The most important insight: Modern sales is product development for your go-to-market. You're building a repeatable program that will eventually run in multiple containers (salespeople). Just like you wouldn't hire an engineer to architect your product before proving it yourself, you shouldn't hire sales before proving your motion.

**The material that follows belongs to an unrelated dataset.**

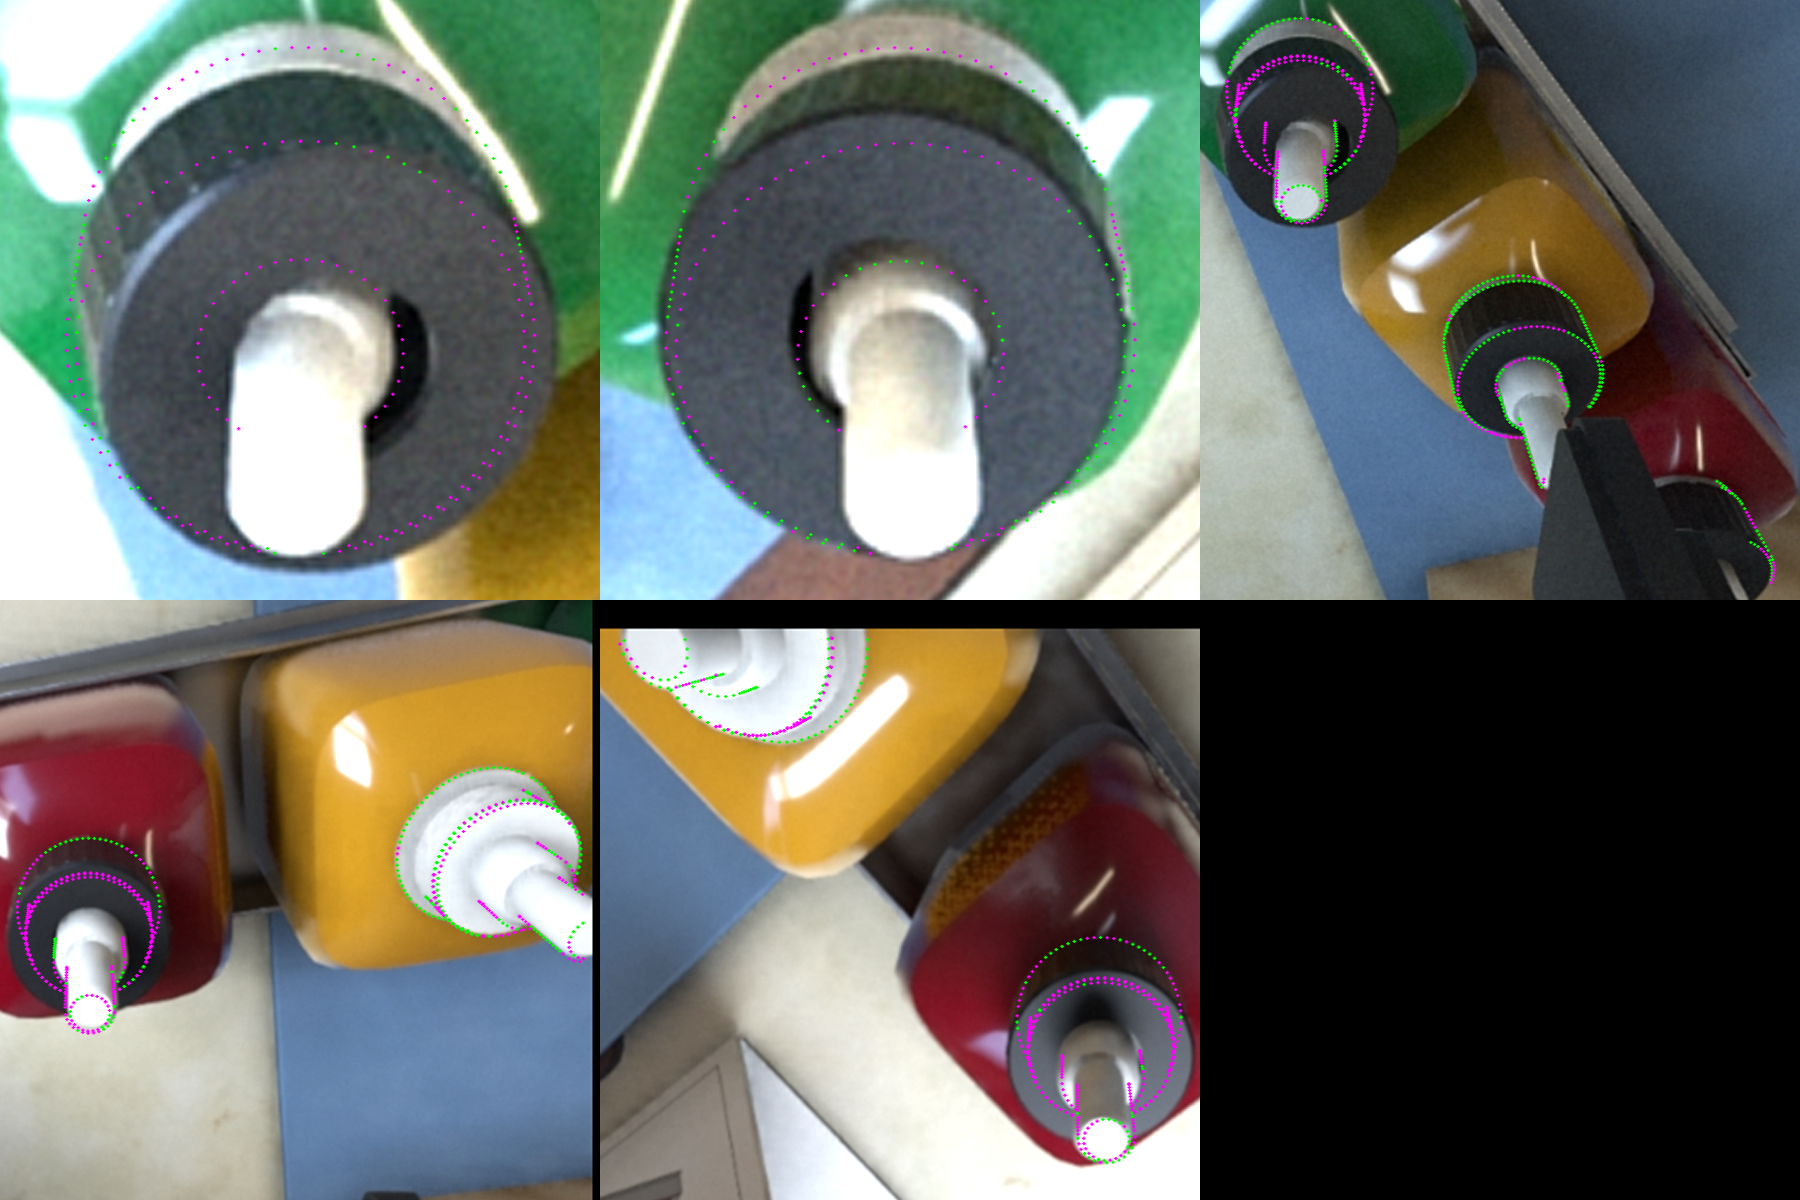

Your investors will measure you on revenue. Your employees need paychecks. Your product needs validation. None of that happens without a repeatable, scalable sales motion—and nobody can build that first version except you.
Additional Resources
- Founding Sales (foundingsales.com) - Free, comprehensive guide covering everything from customer development to scaling sales teams
- "Get in the Van" by Michael Sippy - Customer development framework
- The Lean Startup - Product-market fit validation
- Jason Lemkin's early-stage sales comp models - Referenced throughout Founding Sales
This post is based on a presentation by Pete Kazanjy, founder of Atrium, author of Founding Sales, and leader of the 15,000-person Modern Sales community. His experience scaling from first sales rep to VP of Sales at TalentBin (acquired by Monster) informs this framework.